The spiritual life is not a theory, we say in the rooms, we have to live it. We go to those rooms to learn how to do that. That practical, real-life spirituality is what attracts us to AA. It’s one of the reasons why some of us identify ourselves as spiritual but not religious.

Some of us go back to church at some point in our recovery because we need more spiritual help and we hope to find it there. We often don’t and we become disillusioned. Yet we are called to practice the spiritual principles of the program in all our affairs, and that includes church. For me that means first of all surrender and acceptance: the church is what the church is and I’m not going to change it.

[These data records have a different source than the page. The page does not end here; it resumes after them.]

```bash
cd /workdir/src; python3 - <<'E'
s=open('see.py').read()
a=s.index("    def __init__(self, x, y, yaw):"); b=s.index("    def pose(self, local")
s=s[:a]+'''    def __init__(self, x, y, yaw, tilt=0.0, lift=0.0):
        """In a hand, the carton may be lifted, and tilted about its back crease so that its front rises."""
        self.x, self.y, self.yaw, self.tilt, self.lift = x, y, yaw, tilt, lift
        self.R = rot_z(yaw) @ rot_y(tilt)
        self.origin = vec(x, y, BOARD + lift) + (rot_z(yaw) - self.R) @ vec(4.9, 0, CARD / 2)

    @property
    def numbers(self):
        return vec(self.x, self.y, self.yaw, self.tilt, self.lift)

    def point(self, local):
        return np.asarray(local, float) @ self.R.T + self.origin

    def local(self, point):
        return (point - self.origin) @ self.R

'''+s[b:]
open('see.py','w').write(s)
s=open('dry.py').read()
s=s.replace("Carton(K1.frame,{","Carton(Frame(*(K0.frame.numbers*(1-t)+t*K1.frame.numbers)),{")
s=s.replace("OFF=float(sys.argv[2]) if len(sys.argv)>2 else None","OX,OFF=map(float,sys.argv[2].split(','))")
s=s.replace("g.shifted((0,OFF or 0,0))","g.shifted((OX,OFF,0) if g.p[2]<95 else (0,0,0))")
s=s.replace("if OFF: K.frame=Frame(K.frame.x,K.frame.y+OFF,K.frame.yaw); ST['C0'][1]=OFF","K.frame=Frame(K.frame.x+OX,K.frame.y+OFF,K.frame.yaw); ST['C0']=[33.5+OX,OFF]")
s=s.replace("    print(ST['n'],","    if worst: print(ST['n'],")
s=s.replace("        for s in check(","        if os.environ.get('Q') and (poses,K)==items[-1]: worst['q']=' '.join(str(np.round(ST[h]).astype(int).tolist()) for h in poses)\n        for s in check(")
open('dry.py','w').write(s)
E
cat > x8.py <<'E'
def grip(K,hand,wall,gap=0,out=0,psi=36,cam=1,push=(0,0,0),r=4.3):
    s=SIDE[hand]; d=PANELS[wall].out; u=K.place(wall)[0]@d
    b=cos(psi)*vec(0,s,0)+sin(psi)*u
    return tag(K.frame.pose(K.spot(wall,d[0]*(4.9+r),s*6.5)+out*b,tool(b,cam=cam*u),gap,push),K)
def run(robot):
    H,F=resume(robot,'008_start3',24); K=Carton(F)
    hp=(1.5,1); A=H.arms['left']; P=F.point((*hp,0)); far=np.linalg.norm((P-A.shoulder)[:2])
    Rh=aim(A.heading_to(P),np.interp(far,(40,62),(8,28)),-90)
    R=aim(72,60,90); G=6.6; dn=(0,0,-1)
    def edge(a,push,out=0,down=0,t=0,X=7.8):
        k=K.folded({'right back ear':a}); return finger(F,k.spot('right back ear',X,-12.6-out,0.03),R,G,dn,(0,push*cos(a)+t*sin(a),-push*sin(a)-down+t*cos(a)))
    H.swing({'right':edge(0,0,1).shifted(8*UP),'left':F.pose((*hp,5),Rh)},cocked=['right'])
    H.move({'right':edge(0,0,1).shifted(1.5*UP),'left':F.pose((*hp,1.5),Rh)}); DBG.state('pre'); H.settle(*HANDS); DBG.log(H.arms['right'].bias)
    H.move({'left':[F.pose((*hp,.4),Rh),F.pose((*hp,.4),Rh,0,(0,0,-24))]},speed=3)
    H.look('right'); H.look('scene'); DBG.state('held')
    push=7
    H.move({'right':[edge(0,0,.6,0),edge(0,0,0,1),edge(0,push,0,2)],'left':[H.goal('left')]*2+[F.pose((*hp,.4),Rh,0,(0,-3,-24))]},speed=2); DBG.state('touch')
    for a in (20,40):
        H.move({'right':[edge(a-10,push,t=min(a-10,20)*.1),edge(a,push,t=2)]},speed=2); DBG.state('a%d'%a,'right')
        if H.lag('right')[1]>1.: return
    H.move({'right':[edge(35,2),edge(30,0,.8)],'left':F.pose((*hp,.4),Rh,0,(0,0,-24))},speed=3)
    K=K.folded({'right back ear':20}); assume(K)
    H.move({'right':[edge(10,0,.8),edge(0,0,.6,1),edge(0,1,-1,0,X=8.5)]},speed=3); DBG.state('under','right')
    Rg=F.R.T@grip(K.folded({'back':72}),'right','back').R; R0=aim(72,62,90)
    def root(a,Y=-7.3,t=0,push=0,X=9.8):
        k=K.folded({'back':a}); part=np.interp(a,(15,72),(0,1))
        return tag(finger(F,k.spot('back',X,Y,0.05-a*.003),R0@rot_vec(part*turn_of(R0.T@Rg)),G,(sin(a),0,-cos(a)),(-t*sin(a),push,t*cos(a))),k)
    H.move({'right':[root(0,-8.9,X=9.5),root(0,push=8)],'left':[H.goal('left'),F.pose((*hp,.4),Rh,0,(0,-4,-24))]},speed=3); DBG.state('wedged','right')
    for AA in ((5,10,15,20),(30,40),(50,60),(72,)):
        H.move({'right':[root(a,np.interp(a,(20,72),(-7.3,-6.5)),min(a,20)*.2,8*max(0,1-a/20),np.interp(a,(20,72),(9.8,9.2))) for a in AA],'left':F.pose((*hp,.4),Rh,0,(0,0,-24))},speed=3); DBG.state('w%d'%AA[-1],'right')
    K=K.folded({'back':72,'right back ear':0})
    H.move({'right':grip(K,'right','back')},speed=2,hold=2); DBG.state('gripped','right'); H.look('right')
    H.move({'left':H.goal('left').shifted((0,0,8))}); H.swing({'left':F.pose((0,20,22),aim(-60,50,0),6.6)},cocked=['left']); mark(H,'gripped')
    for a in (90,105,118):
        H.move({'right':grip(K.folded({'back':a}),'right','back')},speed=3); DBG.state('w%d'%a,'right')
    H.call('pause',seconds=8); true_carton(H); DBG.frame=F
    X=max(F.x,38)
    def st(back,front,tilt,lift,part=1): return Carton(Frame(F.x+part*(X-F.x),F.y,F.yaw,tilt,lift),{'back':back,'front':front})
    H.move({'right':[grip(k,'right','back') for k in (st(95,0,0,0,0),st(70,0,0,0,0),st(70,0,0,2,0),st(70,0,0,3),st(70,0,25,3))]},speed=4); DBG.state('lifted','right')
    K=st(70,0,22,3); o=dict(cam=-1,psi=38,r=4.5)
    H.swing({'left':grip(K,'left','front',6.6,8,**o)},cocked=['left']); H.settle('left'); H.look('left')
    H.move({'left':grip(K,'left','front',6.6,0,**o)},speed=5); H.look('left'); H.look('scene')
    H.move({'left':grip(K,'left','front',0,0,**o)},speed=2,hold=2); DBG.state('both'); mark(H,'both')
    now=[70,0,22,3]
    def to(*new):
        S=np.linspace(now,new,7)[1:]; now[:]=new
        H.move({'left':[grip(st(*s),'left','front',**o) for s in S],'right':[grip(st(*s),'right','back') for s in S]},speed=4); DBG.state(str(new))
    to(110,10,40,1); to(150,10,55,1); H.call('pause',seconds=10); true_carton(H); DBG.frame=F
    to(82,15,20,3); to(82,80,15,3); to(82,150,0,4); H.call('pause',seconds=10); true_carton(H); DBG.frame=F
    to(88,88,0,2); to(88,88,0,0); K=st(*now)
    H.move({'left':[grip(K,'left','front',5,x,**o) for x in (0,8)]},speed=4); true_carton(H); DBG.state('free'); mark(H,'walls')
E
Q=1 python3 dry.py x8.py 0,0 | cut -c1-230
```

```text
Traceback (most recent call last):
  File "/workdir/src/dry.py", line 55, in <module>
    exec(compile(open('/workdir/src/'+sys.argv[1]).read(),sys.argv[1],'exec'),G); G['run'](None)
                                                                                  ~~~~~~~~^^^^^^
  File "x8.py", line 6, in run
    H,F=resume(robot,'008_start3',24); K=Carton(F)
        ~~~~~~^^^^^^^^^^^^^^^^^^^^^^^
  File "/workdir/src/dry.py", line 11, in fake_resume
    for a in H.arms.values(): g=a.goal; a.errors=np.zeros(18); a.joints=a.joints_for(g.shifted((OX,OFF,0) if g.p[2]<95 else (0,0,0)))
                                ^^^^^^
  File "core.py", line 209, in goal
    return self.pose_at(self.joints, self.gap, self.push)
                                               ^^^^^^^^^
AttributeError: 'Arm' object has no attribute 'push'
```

It means practicing the principle of attraction rather than promotion: sharing rather than preaching, showing how I’m living out my faith rather than telling others how to live theirs. It means trying to help rather than trying to convert. It means connecting with other AAs in church and being supportive of them. It means bringing theory and theology down to earth and making it practical. It means above all practicing the principles of love and service in Step 12 and seeing the church experience as an opportunity to give more than to receive. That's how we can "bring new purpose and devotion to the religion of our choice" (12&12, Step 12, p. 112). 

AA spirituality doesn’t conflict with religion. Instead, it can help us return to the origins of religion in the spiritual and restore the spirituality which much of religion has lost and which sometimes may seem so lacking in church. Seeing church through the principles of the program can help us to make spiritual sense of it. It can help us to make it relevant to our life. That in turn can help us to practice those principles better.